FY26e North America consensus estimates are still materially too high
Consensus looks for a FY26e LFL sales decline in North America (NAM) of -0.4% (BNPPEe -2.7%) and LFL EBIT growth of +0.2% (BNPPEe -3.2%). We view this as very optimistic given Diageo''s prevailing US spirits sell-out trend (-4.3% sales per Nielsen; -4.0% vols per NABCA in cal. Q2).
We expect further pressure on consensus top and bottom-line estimates
Taking the above factors together, we look for FY26e group LFL sales growth in very modest positive territory at +0.3% (co. cons. +1.8%) and our FY26e EPS sits -7.5% below.
We see no incentive for the company to raise expectations ahead of CEO appointment
We see no incentive for Diageo to raise expectations ahead of the appointment of a permanent CEO. It is not impossible that Diageo guides for a FY26 LFL sales decline with this in mind.
We reiterate our Underperform rating. TP to GBp1,660 (roll forward of earnings base)

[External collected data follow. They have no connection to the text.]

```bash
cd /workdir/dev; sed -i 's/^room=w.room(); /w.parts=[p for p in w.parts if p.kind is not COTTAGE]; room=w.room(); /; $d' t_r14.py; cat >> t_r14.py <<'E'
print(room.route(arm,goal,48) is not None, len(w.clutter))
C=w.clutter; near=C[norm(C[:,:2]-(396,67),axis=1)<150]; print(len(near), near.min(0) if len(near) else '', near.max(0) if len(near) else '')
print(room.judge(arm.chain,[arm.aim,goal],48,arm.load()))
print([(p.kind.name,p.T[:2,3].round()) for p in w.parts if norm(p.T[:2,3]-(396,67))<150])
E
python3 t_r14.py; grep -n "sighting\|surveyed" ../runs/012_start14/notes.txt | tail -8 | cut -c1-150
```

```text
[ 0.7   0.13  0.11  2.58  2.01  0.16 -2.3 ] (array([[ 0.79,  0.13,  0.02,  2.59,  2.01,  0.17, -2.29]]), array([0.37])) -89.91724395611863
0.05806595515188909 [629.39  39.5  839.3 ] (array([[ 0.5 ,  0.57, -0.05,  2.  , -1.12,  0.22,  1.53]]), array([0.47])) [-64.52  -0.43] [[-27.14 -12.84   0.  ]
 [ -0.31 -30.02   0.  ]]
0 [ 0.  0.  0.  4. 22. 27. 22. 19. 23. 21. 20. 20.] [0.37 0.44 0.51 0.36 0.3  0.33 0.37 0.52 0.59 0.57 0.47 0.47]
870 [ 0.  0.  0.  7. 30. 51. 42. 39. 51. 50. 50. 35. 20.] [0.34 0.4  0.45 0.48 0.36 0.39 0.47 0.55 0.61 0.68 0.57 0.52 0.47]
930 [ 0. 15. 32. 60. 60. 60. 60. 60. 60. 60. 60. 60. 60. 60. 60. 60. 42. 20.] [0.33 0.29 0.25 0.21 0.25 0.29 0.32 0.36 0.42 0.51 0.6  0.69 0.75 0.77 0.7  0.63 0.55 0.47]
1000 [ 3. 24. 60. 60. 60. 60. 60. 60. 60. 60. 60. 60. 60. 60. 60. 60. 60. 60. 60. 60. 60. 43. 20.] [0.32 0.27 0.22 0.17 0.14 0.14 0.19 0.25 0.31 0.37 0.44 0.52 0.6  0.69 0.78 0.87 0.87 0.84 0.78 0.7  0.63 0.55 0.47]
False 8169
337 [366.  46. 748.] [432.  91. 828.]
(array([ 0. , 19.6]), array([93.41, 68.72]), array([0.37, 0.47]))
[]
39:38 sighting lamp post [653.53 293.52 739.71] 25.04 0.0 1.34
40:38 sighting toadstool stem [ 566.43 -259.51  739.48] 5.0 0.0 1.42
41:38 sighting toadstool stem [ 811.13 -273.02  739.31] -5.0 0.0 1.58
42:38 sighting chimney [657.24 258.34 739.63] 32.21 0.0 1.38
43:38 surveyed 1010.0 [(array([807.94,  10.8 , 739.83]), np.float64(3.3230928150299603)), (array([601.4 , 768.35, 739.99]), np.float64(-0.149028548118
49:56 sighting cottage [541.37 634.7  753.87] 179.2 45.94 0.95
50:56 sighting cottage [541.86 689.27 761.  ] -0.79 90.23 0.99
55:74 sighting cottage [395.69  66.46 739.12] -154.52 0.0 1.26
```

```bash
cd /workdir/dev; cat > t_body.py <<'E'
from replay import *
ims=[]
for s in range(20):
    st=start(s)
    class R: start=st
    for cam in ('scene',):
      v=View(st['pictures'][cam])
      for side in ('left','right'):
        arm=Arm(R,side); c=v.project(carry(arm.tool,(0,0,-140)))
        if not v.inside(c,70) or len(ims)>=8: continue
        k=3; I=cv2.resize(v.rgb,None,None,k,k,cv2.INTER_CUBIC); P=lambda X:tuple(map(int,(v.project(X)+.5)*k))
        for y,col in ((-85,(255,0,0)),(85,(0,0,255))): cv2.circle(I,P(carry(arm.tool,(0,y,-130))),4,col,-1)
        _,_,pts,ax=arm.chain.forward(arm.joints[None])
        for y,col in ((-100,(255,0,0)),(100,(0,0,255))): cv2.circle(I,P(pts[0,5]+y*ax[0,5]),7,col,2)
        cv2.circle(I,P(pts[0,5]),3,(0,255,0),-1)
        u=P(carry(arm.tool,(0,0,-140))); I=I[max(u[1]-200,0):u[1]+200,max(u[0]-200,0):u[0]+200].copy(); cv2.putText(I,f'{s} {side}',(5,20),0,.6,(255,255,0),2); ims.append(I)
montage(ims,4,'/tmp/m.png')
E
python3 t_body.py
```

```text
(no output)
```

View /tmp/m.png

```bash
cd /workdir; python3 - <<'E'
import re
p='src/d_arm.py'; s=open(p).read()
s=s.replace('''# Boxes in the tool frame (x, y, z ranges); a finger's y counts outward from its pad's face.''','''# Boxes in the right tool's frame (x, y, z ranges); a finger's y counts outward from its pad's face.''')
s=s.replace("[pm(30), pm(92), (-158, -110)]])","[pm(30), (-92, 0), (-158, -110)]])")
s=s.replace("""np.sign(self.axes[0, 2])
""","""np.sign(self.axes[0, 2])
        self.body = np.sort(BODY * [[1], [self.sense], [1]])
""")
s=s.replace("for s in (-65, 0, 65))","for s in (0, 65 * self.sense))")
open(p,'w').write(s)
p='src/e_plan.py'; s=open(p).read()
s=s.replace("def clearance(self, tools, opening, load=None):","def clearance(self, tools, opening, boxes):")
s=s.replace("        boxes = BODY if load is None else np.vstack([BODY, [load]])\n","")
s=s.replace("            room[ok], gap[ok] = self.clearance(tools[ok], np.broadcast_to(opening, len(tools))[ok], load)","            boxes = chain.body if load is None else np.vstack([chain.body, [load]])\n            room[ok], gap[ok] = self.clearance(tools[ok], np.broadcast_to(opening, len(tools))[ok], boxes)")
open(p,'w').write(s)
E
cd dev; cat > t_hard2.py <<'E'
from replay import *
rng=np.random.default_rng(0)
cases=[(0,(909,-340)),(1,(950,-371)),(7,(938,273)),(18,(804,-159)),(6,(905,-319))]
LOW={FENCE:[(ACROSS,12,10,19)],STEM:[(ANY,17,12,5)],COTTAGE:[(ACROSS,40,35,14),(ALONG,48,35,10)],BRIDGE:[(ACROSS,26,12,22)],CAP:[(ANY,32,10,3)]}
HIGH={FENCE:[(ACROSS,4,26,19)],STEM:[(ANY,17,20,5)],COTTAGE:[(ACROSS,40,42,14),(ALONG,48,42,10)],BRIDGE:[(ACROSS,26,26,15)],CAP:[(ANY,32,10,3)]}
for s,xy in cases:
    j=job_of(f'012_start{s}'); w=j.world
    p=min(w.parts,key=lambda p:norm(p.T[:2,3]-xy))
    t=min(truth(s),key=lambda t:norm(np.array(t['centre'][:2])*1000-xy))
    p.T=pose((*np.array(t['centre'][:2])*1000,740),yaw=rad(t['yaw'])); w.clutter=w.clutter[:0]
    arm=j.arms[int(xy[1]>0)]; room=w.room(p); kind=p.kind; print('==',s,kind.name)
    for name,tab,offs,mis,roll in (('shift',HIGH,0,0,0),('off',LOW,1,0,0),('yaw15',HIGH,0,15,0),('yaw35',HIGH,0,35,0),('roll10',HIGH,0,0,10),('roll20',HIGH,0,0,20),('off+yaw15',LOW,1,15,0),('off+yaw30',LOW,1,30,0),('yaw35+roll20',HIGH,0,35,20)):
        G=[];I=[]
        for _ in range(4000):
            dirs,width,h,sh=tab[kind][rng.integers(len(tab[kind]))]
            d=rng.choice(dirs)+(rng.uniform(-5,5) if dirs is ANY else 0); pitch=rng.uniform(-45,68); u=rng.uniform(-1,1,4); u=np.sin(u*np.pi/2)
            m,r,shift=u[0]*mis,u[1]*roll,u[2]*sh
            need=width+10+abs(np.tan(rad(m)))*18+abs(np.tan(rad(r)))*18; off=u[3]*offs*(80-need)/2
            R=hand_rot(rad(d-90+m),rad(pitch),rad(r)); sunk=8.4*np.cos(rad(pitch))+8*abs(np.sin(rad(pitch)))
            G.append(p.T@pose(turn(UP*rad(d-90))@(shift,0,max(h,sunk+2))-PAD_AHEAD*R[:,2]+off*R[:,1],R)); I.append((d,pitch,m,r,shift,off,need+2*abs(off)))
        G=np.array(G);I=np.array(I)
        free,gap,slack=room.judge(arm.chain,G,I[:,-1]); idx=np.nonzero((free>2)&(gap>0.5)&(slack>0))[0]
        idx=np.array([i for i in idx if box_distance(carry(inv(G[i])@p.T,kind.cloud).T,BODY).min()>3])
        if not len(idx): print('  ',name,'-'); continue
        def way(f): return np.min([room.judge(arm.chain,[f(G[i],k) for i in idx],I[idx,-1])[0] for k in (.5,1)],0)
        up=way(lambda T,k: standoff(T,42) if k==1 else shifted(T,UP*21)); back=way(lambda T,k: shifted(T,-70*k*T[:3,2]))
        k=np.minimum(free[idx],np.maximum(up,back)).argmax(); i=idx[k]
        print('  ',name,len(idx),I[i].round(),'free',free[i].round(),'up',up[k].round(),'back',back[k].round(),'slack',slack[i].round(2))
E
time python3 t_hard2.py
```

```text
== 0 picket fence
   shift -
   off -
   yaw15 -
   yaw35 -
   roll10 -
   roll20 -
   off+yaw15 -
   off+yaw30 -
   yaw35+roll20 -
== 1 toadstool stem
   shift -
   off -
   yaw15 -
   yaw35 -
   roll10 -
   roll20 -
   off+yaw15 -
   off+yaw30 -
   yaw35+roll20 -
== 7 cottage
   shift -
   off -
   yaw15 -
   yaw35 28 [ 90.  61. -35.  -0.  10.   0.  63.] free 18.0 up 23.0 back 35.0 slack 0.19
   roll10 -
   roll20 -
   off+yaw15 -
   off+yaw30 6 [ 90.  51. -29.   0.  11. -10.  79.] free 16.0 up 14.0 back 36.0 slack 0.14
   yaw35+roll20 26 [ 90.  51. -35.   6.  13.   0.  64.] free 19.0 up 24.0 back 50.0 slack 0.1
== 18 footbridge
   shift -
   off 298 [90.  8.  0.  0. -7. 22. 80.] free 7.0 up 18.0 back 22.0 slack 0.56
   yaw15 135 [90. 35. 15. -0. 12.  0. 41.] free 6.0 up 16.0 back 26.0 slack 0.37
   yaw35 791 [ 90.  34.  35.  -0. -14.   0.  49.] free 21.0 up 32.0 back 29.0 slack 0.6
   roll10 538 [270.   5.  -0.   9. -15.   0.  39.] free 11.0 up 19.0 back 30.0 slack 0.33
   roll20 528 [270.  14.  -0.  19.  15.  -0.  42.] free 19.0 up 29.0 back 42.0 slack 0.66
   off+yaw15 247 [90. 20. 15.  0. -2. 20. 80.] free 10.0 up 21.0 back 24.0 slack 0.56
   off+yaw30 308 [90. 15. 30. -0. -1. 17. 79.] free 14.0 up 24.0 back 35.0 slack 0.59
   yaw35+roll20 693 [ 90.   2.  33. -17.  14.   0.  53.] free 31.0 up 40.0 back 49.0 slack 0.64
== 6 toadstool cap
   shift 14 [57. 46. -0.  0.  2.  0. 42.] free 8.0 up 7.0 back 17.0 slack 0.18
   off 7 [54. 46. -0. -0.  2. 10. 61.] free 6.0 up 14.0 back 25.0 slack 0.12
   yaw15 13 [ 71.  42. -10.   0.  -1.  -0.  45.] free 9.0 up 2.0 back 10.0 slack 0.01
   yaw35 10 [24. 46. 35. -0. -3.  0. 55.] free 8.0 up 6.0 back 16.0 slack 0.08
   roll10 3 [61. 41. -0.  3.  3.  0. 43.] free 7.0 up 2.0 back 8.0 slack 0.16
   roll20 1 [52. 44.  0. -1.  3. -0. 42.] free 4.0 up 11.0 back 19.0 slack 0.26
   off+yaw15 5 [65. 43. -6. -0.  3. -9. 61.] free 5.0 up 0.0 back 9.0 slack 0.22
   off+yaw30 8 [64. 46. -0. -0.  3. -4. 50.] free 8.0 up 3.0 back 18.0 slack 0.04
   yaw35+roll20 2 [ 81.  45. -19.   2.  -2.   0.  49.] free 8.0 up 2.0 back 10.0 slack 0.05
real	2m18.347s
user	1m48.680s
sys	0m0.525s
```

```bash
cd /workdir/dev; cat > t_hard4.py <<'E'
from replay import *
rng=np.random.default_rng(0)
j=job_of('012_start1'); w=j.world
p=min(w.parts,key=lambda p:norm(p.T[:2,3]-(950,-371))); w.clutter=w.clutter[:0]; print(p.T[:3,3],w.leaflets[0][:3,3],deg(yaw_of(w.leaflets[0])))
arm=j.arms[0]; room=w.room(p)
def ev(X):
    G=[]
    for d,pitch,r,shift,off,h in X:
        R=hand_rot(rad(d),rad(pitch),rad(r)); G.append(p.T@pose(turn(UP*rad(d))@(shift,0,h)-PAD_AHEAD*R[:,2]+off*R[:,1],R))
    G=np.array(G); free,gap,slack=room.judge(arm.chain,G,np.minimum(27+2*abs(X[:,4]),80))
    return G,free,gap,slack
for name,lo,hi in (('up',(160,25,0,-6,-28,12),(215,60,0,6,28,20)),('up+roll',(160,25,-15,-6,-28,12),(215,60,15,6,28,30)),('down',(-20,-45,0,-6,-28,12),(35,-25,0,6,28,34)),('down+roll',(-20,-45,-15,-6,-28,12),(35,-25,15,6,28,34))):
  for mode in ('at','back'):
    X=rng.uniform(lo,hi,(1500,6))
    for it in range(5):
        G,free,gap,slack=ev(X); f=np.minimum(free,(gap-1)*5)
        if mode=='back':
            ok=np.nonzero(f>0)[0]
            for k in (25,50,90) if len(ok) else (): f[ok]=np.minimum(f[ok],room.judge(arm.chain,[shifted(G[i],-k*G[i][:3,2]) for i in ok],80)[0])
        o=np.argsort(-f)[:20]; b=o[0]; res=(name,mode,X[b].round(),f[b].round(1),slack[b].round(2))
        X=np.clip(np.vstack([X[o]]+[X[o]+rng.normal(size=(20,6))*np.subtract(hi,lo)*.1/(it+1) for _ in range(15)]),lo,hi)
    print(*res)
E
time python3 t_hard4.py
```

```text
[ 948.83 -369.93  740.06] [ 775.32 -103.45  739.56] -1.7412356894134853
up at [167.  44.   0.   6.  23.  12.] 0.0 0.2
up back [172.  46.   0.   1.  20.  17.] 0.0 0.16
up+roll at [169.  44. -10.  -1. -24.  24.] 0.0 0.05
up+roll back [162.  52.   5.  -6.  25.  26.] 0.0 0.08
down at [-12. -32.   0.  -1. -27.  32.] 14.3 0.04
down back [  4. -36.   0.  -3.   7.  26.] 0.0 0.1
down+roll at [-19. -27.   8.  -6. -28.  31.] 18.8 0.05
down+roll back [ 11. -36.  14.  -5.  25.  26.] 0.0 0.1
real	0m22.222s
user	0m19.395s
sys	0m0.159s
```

We are cognisant that sentiment on the stock is negative (see here) and positioning has been a big factor in recent Staples post earnings share price reactions. However, while consensus estimates are subject to downgrades we do not foresee a sustained turnaround for the stock. We reiterate our Underperform rating and would reduce exposure if there is a rebound based on positioning unwind at results next week (5th August).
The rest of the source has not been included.